There is another kind of mukti, which is called nearness to God. We live near Rashtrapati Bhavan or near the White House, etc. – just next door. Even then, there is a satisfaction that our president is next door. Even though we may not see him at all, there is a satisfaction that he is next door. Nearness to God, though we may not see him at all, is samipya.
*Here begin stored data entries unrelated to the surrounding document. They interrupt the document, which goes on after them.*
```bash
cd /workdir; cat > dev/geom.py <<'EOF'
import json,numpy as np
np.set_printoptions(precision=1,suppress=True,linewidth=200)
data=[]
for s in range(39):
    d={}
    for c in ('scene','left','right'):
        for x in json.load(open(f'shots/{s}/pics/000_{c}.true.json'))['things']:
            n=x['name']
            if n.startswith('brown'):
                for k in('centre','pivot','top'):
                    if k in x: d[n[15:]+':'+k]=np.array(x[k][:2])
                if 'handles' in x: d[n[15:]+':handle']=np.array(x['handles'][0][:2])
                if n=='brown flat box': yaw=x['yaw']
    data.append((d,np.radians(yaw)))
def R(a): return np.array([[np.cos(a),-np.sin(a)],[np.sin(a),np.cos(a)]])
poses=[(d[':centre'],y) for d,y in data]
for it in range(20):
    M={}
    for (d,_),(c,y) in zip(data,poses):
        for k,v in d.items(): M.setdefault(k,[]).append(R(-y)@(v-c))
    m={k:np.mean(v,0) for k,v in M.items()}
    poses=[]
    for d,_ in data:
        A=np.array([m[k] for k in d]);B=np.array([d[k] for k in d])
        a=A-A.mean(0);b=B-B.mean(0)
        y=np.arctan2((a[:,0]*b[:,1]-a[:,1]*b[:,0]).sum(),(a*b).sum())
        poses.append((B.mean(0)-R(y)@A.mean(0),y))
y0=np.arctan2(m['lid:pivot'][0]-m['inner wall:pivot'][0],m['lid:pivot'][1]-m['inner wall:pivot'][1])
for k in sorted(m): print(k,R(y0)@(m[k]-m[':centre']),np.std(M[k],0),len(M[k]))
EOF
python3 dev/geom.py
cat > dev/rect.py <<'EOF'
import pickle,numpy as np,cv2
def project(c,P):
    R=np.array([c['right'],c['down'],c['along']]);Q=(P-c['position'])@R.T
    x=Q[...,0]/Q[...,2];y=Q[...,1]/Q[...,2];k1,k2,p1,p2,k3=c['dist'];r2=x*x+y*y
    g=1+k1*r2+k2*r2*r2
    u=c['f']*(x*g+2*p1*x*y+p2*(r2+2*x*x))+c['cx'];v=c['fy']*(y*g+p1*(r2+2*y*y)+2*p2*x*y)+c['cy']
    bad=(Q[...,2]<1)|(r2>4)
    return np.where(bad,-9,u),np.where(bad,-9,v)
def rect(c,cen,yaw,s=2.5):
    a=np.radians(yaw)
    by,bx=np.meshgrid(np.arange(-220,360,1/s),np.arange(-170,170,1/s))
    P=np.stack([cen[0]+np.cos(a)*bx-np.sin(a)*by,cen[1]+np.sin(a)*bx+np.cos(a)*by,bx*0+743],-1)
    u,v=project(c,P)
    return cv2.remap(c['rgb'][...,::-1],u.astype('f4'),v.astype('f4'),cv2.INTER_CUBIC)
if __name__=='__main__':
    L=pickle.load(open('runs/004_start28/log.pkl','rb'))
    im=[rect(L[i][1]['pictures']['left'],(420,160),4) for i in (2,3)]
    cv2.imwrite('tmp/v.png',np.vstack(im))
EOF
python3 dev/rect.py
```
Higher still is sarupya. We assume the same power, same glory, same authority, and same dignity as God Himself, but we are not God. That is, we are empowered with the ability to do all the actions that the president can do – just as during a war the field marshal is sometimes given all the powers of the president of that country, and he can use his discrimination. With all the powers of the president of the country or the king himself, the field marshal is veritably, for all practical purposes, the be-all and the end-all of all things. He can do anything he likes at that time; yet he is not the king, and not the president. That is the kind of mukti, or liberation, that people sometimes expect – where they assume the same form of God and have the same authority, but are not God Himself.

Sayujya is entry. We become the king himself, the very president himself, and we are not merely a deputy who has been appointed for a particular purpose. Sayujya is entry into God. If we enter into God, we cannot come back. Because God is not at a distance, and God is not in time, the question of returning back should not arise. What do we mean by coming back from God? Is God an object, a place, a location?  Is God somewhere in space and time? Spaceless and timeless existence is such that the coming back from it would be like coming from eternity to time – as the entry from waking into dream. Hence, there is a great point in the enunciation that we cannot return from God, and that we will not be a loser by merging in God.